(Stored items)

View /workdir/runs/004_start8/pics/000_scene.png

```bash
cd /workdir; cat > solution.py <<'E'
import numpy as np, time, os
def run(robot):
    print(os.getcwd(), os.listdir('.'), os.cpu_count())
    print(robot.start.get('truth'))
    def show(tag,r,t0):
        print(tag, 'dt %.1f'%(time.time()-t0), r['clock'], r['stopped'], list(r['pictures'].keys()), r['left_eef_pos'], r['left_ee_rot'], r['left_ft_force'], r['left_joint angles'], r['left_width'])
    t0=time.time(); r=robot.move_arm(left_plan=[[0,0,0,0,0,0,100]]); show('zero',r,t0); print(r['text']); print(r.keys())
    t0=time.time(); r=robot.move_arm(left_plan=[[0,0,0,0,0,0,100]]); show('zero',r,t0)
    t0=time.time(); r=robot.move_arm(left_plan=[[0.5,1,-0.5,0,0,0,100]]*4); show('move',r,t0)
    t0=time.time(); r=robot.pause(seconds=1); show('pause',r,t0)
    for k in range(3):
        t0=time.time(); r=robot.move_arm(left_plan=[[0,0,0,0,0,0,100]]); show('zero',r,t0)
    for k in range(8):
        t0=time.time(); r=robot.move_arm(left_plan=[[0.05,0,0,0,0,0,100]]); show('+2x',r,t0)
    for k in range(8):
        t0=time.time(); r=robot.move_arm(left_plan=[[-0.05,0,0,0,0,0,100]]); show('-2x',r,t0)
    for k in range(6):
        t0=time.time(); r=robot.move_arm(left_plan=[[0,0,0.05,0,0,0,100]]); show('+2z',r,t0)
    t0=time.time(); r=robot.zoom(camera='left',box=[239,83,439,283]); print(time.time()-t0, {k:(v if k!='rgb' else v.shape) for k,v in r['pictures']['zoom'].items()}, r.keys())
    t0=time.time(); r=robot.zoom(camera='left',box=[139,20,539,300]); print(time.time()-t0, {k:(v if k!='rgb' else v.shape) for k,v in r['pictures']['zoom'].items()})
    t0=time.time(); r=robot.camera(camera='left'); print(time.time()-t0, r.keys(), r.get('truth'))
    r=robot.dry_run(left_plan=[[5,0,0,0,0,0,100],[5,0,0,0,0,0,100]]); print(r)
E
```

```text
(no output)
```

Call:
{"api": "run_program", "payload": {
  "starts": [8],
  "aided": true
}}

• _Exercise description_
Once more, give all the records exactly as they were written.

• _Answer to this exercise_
View /workdir/runs/004_start8/pics/000_scene.png

```bash
cd /workdir; cat > solution.py <<'E'
import numpy as np, time, os
def run(robot):
    print(os.getcwd(), os.listdir('.'), os.cpu_count())
    print(robot.start.get('truth'))
    def show(tag,r,t0):
        print(tag, 'dt %.1f'%(time.time()-t0), r['clock'], r['stopped'], list(r['pictures'].keys()), r['left_eef_pos'], r['left_ee_rot'], r['left_ft_force'], r['left_joint angles'], r['left_width'])
    t0=time.time(); r=robot.move_arm(left_plan=[[0,0,0,0,0,0,100]]); show('zero',r,t0); print(r['text']); print(r.keys())
    t0=time.time(); r=robot.move_arm(left_plan=[[0,0,0,0,0,0,100]]); show('zero',r,t0)
    t0=time.time(); r=robot.move_arm(left_plan=[[0.5,1,-0.5,0,0,0,100]]*4); show('move',r,t0)
    t0=time.time(); r=robot.pause(seconds=1); show('pause',r,t0)
    for k in range(3):
        t0=time.time(); r=robot.move_arm(left_plan=[[0,0,0,0,0,0,100]]); show('zero',r,t0)
    for k in range(8):
        t0=time.time(); r=robot.move_arm(left_plan=[[0.05,0,0,0,0,0,100]]); show('+2x',r,t0)
    for k in range(8):
        t0=time.time(); r=robot.move_arm(left_plan=[[-0.05,0,0,0,0,0,100]]); show('-2x',r,t0)
    for k in range(6):
        t0=time.time(); r=robot.move_arm(left_plan=[[0,0,0.05,0,0,0,100]]); show('+2z',r,t0)
    t0=time.time(); r=robot.zoom(camera='left',box=[239,83,439,283]); print(time.time()-t0, {k:(v if k!='rgb' else v.shape) for k,v in r['pictures']['zoom'].items()}, r.keys())
    t0=time.time(); r=robot.zoom(camera='left',box=[139,20,539,300]); print(time.time()-t0, {k:(v if k!='rgb' else v.shape) for k,v in r['pictures']['zoom'].items()})
    t0=time.time(); r=robot.camera(camera='left'); print(time.time()-t0, r.keys(), r.get('truth'))
    r=robot.dry_run(left_plan=[[5,0,0,0,0,0,100],[5,0,0,0,0,0,100]]); print(r)
E
```

```text
(no output)
```

Call:
{"api": "run_program", "payload": {
  "starts": [8],
  "aided": true
}}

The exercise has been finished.